人間が管理しやすい家畜や栽培植物の場合は、施設内でその多様性を維持してゆくことはそれほど難しくない。
主な問題は、保存のためのコストに限りがあるという条件の下で、どんなセットを保存するか、である。
これに対して、野生あるいは半野生の動植物の「遺伝的多様性」を人為環境下で保存するのは、多くの問題がある。
繁殖を重ねる間に、人為環境には適応しにくい個体が、知らないうちに淘汰されてしまうからである。
このように施設内での保存の問題点と限界が明らかになって、自生地での保存の重要性がクローズアップされてきた。
この考えが提唱されて久しいが、実効性のある保存計画をたてるには、私たちの知識はあまりに少ない。

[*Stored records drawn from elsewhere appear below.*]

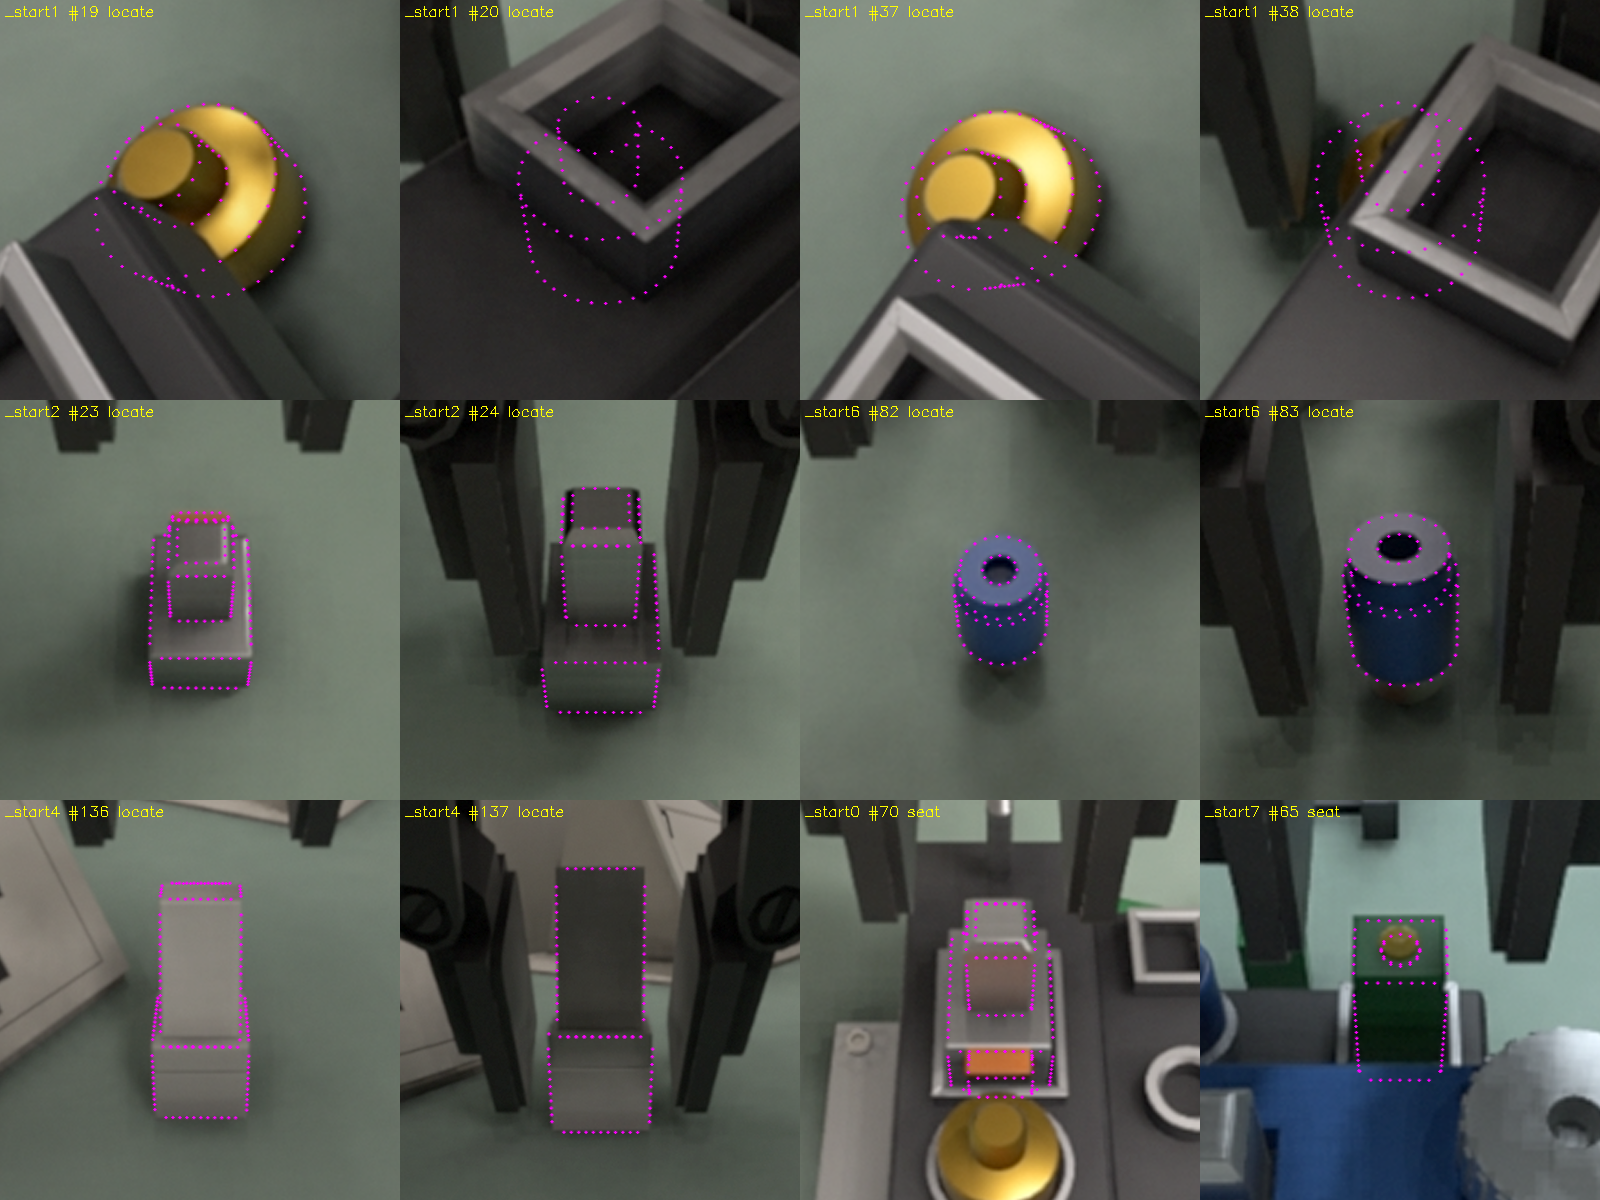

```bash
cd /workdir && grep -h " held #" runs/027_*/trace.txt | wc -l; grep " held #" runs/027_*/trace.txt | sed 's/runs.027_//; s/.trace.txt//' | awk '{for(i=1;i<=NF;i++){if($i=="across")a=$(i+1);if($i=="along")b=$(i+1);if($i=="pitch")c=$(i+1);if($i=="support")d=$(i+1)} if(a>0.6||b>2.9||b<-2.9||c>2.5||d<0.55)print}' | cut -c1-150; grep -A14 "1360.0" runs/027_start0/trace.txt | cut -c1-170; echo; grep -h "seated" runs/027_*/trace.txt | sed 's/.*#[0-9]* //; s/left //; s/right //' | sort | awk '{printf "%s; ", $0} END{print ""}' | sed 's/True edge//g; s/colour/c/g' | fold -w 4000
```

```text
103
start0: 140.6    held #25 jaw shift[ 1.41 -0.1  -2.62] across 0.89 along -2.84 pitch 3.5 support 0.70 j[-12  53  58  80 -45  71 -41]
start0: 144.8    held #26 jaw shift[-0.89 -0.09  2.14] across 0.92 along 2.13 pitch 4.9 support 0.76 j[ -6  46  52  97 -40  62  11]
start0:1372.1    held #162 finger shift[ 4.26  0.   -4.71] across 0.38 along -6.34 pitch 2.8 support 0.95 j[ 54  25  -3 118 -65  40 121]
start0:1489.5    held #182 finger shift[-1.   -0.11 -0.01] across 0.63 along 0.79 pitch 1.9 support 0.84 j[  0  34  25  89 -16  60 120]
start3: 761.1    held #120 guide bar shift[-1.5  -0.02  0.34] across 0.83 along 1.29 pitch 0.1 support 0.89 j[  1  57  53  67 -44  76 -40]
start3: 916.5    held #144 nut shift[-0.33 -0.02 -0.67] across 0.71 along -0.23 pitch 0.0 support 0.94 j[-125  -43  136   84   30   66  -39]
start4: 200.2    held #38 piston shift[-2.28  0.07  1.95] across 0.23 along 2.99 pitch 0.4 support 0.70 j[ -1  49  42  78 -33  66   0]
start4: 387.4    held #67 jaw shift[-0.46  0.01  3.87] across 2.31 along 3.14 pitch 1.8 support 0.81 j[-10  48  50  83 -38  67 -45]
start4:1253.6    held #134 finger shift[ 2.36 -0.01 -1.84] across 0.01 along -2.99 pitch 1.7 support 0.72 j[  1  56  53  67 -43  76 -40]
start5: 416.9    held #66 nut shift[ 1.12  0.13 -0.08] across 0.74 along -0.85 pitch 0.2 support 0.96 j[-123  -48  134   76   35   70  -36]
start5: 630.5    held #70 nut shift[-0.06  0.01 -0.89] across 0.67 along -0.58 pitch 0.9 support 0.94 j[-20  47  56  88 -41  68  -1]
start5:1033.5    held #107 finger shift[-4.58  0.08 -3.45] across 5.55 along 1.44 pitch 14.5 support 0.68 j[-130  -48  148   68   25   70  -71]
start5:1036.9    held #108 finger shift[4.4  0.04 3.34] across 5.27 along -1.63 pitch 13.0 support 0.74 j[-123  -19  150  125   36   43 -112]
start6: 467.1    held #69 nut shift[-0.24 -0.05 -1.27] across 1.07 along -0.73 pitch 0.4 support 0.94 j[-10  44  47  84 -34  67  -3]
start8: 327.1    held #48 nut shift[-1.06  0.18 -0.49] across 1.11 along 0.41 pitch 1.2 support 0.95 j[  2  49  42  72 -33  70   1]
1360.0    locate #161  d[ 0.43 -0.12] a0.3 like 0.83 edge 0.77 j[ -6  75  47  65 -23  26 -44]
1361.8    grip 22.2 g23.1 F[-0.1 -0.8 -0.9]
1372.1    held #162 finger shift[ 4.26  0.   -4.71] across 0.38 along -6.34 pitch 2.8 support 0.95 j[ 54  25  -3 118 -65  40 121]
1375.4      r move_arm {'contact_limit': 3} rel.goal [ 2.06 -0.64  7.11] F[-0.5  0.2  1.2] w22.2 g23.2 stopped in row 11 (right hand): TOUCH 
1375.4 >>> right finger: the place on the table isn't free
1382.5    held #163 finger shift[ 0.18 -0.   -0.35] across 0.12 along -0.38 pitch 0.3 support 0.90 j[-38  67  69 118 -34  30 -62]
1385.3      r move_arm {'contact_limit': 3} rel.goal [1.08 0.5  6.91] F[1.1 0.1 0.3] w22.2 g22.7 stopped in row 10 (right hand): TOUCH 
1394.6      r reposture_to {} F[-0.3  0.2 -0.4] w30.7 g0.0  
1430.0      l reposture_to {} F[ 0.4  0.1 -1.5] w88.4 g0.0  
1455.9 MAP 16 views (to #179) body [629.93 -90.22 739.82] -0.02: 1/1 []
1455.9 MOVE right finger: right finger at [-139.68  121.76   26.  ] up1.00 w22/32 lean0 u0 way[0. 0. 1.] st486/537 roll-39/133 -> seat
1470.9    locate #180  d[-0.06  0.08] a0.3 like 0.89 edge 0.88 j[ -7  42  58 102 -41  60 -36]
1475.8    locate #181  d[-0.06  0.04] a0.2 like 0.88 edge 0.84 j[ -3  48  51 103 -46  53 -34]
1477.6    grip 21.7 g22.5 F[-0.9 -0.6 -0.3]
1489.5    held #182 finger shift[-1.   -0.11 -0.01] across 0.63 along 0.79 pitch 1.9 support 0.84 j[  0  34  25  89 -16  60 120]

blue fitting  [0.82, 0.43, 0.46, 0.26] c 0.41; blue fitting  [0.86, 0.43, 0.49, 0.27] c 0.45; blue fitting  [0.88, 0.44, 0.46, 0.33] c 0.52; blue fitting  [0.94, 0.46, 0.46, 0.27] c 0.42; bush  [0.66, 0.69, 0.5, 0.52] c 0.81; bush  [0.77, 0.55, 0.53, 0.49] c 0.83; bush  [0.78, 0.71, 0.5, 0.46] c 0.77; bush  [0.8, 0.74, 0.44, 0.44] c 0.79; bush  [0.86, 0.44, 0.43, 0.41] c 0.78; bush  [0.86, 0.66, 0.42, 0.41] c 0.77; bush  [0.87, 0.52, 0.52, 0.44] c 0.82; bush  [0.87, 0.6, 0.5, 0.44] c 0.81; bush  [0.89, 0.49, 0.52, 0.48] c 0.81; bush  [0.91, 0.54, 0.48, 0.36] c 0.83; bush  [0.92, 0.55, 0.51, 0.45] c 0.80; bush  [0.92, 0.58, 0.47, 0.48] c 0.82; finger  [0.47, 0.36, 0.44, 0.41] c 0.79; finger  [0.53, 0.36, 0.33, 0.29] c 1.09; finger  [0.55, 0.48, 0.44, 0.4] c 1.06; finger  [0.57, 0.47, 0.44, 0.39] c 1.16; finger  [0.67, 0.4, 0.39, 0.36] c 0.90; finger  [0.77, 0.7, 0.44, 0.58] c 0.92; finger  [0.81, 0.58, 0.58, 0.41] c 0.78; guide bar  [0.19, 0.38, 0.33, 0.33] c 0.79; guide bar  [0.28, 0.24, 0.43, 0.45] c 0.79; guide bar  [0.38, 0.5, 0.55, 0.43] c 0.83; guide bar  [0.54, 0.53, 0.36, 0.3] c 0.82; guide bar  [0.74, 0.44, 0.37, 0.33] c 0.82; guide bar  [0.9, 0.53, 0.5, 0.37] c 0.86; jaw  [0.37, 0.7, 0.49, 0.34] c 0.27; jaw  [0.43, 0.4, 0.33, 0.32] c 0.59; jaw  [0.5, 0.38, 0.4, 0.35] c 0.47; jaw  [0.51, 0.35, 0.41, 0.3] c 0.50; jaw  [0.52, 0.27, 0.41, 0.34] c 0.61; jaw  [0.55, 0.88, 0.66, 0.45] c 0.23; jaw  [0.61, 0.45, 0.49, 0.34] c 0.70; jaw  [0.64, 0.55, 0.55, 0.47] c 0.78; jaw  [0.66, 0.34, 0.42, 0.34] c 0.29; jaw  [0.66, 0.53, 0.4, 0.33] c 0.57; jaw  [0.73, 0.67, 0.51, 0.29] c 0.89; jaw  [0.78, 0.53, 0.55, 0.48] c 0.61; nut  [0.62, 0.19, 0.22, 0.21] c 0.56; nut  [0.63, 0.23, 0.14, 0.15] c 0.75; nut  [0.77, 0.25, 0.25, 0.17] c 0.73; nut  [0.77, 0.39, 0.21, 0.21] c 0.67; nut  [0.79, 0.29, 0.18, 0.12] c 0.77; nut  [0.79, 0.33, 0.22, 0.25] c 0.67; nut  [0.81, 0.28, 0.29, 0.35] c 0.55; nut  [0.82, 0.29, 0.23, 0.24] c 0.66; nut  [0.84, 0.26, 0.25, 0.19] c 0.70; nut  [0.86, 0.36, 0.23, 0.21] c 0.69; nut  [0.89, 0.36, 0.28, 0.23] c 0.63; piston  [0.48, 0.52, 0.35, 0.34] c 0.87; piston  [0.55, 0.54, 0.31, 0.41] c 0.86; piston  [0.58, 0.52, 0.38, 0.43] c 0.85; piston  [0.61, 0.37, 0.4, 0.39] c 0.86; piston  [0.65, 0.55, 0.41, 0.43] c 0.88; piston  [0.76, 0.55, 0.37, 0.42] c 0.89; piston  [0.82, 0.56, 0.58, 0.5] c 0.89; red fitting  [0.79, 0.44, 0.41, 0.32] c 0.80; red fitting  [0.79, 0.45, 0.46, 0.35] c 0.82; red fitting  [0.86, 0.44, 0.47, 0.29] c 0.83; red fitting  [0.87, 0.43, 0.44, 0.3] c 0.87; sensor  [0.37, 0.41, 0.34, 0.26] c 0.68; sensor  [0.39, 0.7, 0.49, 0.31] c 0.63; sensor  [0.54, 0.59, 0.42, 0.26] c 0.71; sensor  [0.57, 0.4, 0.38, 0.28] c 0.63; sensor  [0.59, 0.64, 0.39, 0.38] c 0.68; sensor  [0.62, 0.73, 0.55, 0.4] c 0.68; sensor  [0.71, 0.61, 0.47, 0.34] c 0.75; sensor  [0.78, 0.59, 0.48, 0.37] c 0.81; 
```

そこに生きる人達の社会経済的問題を考慮した上で、どの場所で保存するか、何ヶ所、どれくらいの広さの場所を保存するか、保存地の適切な管理とは、などを考える必要がある。
そのためには、「遺伝的多様性」が地理的にどんなパターンで分布しているか、対象とする生物種がどんな生活をしているかなどについて、的確に把握する必要がある。
自然の生態系は、人間も含めて、多様な種の共生によって成り立っている生物複合である。
多種共生という生物的環境の多様性が、種の内部の「遺伝的多様性」をも守ることになる。
そして、種内の「遺伝的多様性」は、種の存続を支え、種多様性の維持に貢献しているのである。